Blown to pieces
I COMPLETELY agree with Mountaineering Scotland’s David Gibson on the wind farm blight.
Considerable damage is being done to the landscape, some of which will never repair. Moray in particular is inundated by large-scale developments, most of which have subsequently also been allowed to significantly expand after the initial consent furore has died down.
The speed and scale of these applications appears, at last, to be slowing, but it is still distressing to think of what the final cumulative effect will be when the many more already consented, but not yet started, are also built.

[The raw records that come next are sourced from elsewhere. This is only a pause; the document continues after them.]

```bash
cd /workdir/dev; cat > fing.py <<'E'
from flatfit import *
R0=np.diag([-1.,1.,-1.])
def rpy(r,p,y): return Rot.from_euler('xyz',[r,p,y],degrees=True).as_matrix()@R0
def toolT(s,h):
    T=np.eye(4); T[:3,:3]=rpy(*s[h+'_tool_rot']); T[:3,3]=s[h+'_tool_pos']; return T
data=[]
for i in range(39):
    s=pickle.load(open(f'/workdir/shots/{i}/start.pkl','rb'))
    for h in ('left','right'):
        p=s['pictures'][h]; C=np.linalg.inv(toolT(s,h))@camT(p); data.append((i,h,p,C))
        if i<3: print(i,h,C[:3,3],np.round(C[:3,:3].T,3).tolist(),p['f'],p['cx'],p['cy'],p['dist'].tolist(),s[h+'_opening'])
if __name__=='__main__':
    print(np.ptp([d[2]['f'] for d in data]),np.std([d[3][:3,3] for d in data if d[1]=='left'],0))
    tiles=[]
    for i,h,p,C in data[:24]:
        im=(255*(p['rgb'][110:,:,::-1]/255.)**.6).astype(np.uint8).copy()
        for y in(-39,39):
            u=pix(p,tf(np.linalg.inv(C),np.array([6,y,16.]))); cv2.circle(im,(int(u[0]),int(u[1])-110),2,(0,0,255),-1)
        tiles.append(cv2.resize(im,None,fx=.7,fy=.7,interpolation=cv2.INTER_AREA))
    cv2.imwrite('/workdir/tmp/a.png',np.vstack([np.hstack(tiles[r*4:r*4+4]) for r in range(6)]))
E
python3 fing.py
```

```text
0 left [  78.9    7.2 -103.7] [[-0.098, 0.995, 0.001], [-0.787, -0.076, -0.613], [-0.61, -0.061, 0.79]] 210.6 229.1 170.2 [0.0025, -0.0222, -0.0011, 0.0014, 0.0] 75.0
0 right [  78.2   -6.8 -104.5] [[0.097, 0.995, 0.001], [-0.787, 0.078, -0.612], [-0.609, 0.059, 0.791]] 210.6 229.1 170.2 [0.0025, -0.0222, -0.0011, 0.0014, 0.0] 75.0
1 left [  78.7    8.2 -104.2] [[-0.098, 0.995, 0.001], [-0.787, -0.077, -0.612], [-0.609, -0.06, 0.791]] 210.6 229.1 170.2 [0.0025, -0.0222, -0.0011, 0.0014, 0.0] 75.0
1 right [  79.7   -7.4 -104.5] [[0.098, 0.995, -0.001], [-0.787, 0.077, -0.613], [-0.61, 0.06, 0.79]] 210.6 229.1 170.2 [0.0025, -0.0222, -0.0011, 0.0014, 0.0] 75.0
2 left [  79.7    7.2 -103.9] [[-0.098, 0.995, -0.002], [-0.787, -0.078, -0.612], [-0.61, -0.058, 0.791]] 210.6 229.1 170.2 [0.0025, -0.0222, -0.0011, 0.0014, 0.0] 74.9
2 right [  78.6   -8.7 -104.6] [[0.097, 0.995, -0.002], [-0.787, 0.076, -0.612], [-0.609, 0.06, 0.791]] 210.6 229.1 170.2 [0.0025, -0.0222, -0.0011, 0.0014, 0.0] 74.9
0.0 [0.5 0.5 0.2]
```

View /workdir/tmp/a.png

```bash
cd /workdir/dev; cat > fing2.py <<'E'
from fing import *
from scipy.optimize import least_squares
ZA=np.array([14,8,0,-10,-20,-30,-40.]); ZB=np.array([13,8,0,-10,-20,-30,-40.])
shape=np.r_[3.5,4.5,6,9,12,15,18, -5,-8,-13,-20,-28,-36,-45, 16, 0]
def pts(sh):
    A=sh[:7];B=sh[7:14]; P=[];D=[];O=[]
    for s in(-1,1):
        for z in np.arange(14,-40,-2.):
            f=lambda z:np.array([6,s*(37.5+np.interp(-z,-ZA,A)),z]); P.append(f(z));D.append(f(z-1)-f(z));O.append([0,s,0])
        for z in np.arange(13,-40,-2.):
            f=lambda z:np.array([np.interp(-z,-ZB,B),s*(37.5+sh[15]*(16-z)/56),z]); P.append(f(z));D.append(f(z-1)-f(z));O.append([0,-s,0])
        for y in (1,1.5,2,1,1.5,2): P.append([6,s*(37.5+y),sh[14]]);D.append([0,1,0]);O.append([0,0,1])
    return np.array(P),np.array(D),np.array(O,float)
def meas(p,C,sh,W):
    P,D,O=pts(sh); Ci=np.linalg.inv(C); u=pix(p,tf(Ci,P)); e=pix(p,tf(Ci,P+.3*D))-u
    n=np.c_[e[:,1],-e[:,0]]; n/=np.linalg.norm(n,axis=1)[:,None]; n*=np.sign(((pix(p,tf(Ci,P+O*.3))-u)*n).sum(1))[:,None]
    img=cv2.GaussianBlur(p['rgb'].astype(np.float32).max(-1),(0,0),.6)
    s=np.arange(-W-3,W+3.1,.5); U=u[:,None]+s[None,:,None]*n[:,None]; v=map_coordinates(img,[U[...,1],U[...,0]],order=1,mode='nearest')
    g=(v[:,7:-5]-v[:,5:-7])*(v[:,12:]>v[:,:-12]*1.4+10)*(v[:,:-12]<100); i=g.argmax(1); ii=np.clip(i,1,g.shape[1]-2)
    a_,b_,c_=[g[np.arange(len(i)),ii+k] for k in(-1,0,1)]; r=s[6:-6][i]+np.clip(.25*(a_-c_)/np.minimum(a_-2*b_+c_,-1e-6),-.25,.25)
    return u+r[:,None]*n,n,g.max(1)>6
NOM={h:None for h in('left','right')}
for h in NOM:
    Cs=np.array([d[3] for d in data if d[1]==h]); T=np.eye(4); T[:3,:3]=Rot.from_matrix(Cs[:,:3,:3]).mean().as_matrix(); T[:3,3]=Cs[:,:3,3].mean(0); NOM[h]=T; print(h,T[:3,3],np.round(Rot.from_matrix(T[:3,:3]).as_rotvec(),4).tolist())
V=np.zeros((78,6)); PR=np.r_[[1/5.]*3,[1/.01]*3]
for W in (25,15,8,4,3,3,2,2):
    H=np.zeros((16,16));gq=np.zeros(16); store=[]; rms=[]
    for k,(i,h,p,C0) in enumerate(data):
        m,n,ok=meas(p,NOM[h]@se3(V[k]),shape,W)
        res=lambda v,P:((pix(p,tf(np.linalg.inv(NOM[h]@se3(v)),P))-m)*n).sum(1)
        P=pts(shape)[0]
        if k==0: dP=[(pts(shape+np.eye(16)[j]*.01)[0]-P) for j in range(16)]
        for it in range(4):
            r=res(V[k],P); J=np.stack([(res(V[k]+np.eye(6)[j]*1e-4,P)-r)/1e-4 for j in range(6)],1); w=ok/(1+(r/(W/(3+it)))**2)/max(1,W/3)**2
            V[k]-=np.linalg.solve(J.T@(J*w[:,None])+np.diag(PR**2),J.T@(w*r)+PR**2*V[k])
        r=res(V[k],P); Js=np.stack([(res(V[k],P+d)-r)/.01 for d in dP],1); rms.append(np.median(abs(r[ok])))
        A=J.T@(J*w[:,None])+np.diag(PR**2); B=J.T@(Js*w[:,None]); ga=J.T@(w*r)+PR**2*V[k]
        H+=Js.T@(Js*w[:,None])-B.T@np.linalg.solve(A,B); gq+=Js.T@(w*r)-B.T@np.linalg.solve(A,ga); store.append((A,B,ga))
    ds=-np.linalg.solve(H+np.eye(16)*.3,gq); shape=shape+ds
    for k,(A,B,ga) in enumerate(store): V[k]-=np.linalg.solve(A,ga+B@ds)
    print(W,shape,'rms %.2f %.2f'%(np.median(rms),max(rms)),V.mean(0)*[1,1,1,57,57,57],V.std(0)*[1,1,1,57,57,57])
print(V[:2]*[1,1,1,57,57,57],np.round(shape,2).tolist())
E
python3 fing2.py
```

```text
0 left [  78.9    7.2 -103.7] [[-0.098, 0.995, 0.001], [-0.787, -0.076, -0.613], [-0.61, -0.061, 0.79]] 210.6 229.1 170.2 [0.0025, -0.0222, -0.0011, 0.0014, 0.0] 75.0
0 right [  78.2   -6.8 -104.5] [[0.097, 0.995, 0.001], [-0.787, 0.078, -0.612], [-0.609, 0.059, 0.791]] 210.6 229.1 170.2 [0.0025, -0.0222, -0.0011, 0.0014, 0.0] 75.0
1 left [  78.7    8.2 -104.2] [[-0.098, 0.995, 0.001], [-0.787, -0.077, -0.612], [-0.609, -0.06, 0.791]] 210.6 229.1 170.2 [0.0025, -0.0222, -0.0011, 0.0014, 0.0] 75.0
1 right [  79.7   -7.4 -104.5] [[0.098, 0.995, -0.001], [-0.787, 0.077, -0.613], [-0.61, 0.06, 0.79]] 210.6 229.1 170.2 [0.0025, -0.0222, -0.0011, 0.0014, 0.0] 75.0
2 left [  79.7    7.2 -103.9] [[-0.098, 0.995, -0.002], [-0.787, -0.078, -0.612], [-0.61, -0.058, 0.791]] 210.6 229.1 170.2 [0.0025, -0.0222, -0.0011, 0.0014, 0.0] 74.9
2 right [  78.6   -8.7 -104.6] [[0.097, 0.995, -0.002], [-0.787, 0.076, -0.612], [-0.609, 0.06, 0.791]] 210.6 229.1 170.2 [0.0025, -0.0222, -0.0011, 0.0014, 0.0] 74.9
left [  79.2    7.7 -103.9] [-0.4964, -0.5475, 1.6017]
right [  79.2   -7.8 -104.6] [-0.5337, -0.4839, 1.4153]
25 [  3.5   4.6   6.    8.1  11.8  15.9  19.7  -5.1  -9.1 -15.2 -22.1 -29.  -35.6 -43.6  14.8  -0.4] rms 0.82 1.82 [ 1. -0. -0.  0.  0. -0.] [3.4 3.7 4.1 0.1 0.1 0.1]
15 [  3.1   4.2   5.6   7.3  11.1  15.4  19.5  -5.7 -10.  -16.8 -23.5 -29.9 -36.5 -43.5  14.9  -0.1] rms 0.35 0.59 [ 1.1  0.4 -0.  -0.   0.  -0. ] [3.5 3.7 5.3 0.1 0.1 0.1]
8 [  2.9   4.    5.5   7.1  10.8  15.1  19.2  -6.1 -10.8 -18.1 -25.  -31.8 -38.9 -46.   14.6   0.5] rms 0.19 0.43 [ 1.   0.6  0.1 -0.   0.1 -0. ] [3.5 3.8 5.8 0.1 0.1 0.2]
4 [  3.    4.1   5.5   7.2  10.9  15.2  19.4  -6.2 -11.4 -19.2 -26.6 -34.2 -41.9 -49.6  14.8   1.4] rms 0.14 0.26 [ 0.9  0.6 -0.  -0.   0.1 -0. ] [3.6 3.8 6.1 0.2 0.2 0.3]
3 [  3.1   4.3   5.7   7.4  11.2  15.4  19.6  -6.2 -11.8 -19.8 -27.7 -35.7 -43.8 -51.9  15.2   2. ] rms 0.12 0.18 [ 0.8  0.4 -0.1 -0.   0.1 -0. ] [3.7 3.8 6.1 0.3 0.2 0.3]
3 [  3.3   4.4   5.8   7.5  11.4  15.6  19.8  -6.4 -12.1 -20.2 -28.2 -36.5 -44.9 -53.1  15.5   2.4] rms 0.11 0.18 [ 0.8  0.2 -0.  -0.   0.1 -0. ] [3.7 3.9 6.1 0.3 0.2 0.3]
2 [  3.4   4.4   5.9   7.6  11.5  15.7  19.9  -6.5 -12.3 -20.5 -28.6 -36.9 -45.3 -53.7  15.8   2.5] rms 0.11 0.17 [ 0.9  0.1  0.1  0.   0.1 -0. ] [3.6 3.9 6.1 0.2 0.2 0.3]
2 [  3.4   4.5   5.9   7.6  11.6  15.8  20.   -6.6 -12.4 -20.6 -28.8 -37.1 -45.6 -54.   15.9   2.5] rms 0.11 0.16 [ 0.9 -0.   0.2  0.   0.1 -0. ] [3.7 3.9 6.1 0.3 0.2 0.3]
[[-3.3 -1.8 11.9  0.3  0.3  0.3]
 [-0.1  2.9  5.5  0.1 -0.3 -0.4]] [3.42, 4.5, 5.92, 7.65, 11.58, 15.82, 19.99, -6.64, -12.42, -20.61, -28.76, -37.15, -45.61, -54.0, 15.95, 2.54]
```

The massive Dorenell wind farm on the edge of, and visible from, the Cairngorms National Park is under construction and it is now clear that this involves shifting and permanently damaging huge areas of hillside and moorland in Upper Glenfiddich.
Ironically the similar, but smaller, disruption of the complicated and sensitive geology and ecology involved in putting the associated transmission line underground was strongly objected to by Scottish Natural Heritage so now a high line of pylons has been added to the negative visual impact on this planning policy designated ‘Area of Great Landscape Value’ and the landscape setting of the iconic hilltop ruin of Auchindoun Castle.
What are the chances that those in government and their advisers who have shaped, consented or acquiesced this development will ever
come to site to realistically review the effect their actions have made to the amenity of residents and international visitors? Very small I suspect. COLIN MACKENzIE, Dufftown, Banffshire. I lOOk forward to the day Scotland is free. Free of wind farms and free of the windbags in the SNP who are trashing the countryside with them. PHIL JOHNSON, Bishopton, Renfrewshire.